Are you implying that law enforcement does not keep tabs on various mosques and Islamic cells in England that could produce potential terrorists?
Because, well, they do.
This is just too important a topic for people not to talk about across the political spectrum, even if we WILL annoy each other to death.
As far as the legal questions here discussed: this is based on just one semester of immigration law, one of refugee law, one semester of foreign affairs law, as well as the standard Con Law class. Some of that knowledge is fairly stale. So take it with a grain of salt.
--There is a crucial difference between immigration law, which is about whether you get to be here, and alienage law, which concerns what rights you have when you are here.
--The Courts have held that there is no right to be here. Congress and the President could end immigration legal immigration, asylum, and all the rest tomorrow should they so choose. They could also summarily deport many people who are here. It would not violate the Constitution. It would violate treaty obligations that the United States has as a matter of international law, but as a matter of domestic law, if there is a conflict between a statute and a treaty the last in time governs.

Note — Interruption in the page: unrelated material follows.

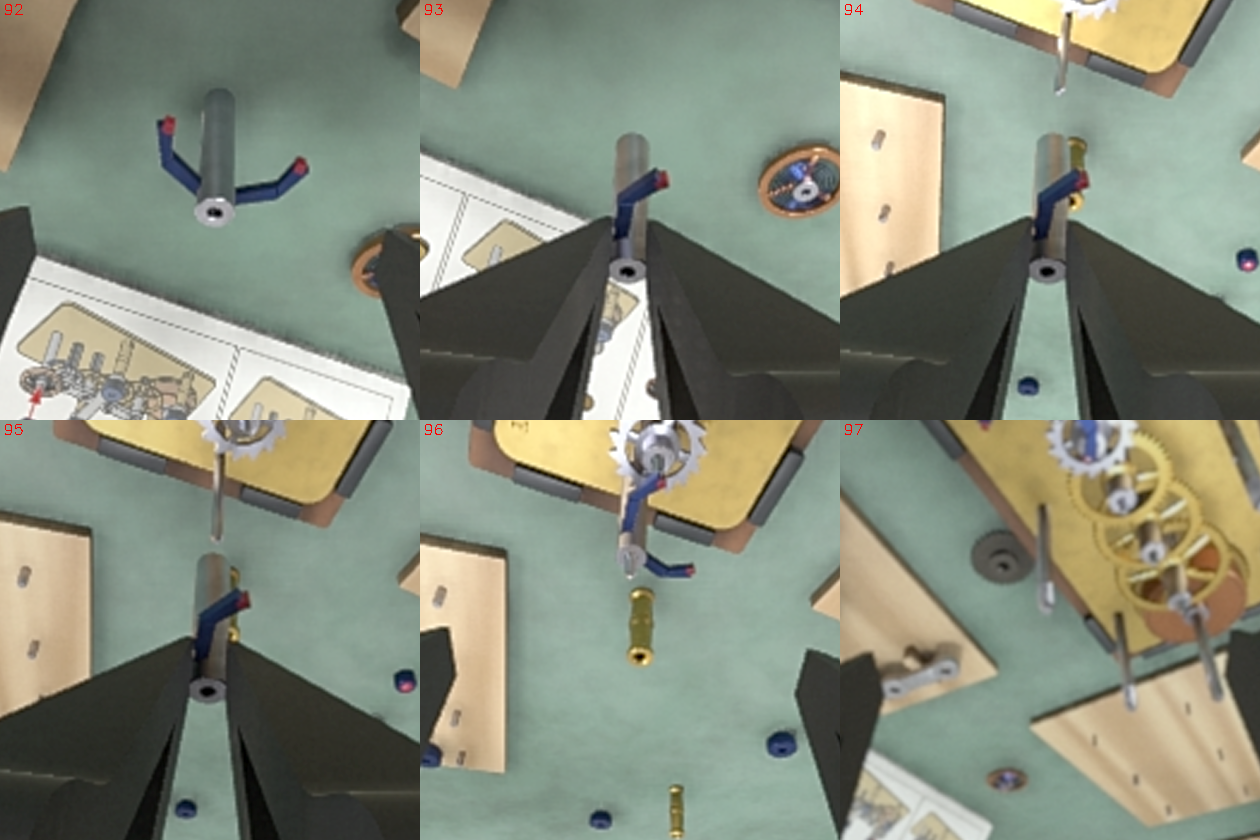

--Because no one has the right to come here and because of its deference in the area of foreign affairs, the Supreme Court has thus rejected, e.g. equal protection challenges to the differing treatment of Haitian and Cuban refugees.
--But, immigrants inside the United States, whether they are legal or illegal, do have Constitutional rights. Most of the crucial individual rights clauses in the Constitution refer to a "person" rather than a "citizen", or they speak of things that Congress and the states "shall not do" regardless of who is targetted. So people who are here, legally or illegally, have a right not be imprisoned for practicing their religion or writing newspapers, are covered by the due process clause, get all the protections of any other person if accused of a crime, etc. etc.
--So, you get a bit of a paradox: they don't have a right to stay. But, to the extent that Congress chooses to admit them, they have a right to due process to see that the laws are applied fairly to them.
--As far as the equal protection challenges within the United States goes, the Supreme Court tends to be pretty deferential to classifications made based on immigration status by Congress, but not to classifications based on immigration status by the states.
Ok, on to the matter of profiling:
--Tac, the argument that profiling is no more constitutionally problematic under the Equal Protection clause than you not getting welfare benefits and social security right now, does not pass the laugh test from a Con Law point of view. The Equal Protection clause has always been understood to apply with special force to discrimination on the basis of race and nationality. Religion too, though those cases tend to be decided on the Free Exercise clause rather than the Equal Protection clause. For over 50 years the courts have used what they call "strict scrutiny": to pass Constitutional muster, a law that treats people differently on the basis of race or national origin must be NECESSARY to protect a COMPELLING government interest.
--This was the test the court used in Korematsu, when it upheld the evacuation orders. But Korematsu is considered a shameful outlier in the Court's equal protection case law.
--It seems to me that as far as racial and crude religious profiling (all Muslims) as a counter terrorism goes, in most situations I think it passes the "compelling interest" part of the test and fails the "necessary" part of the test. Simply stopping people on the basis of their skin color is lousy, lazy police work. It might be necessary in an emergency situation like the weeks right after 9/11, but by now we ought to have better ways of profiling people based on a variety of behavioral and demographic information.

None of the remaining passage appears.